S11 - Session O3 - Epigenetic and physiological adaptative responses of apple seedlings to drought stress

Authors: Patricia Mallegol *, Amanda Cattani Malvessi, Sandrine Balzergue, Sylvain Hanteville, Jean-Marc Celton

The availability of water is one of the most threatening factors for crop production since it is related to plant development, productivity and survival. Apple fruit production is not an exception and environmental changes due to global warming, new precipitation patterns and increased frequency of extreme events are challenging producers all over the world. Recent studies have proposed that plant could quickly adapt their response to stress by modifying their epigenome, making epigenetic-based plasticity an interesting tool for breeders. In order to better understand the capacity of apple trees to adapt their morphological, transcriptomic and epigenetic response to drought (D), 162 seedlings from Golden Delicious Double Haploid (GDDH) were submitted to zero (control), one (Unique-D) or three cycles (Multiple-D) of 40% water-availability.

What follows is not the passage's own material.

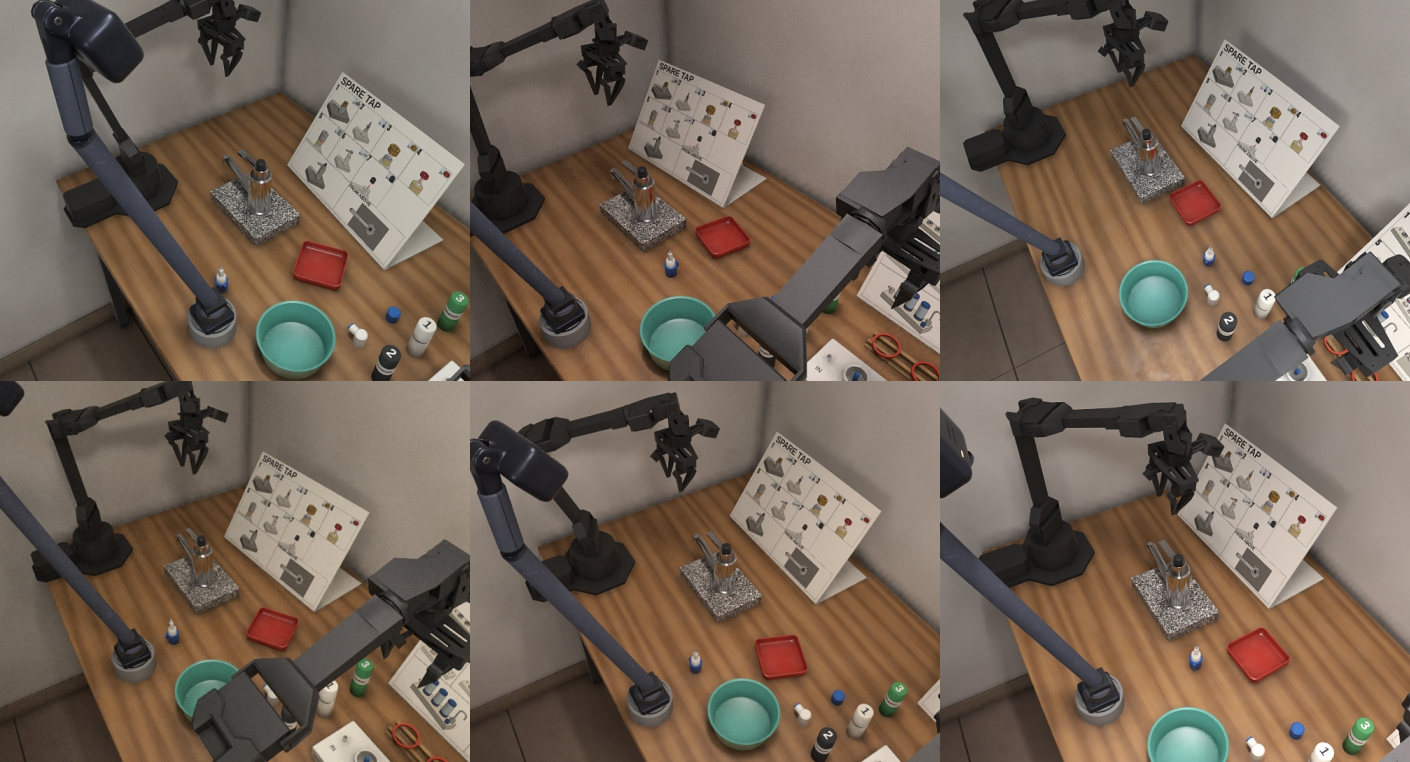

Herein, one drought cycle includes 3 weeks of stress followed by 3 weeks of 100% water availability (recovery). Overall, we observed that plants from the Multiple-D group were smaller (-20%) compared to control group. Interestingly, young seedlings exposed to Unique-D showed a more vigorous and constant growth in comparison with non-stressed and Multiple-D plants. A larger stem diameter was also observed in Unique-D treatment when compared to other groups. While differences in node number were not observed between groups, shorter internodes length was noted in Multiple-D plants. Analysis of leaf anatomy revealed an increased mesophyll width in Multiple-D plants in comparison to control. Surprisingly, leaf anatomy of Unique-D plants was similar to Multiple-D plants even after the drought period, suggesting some adaptive mechanism and/or plant memory acquisition. The transcriptomic and epigenetic modifications in response to drought cycles are being investigated in order to understand molecular mechanism driving the drought-adaptive response of the perennial plant.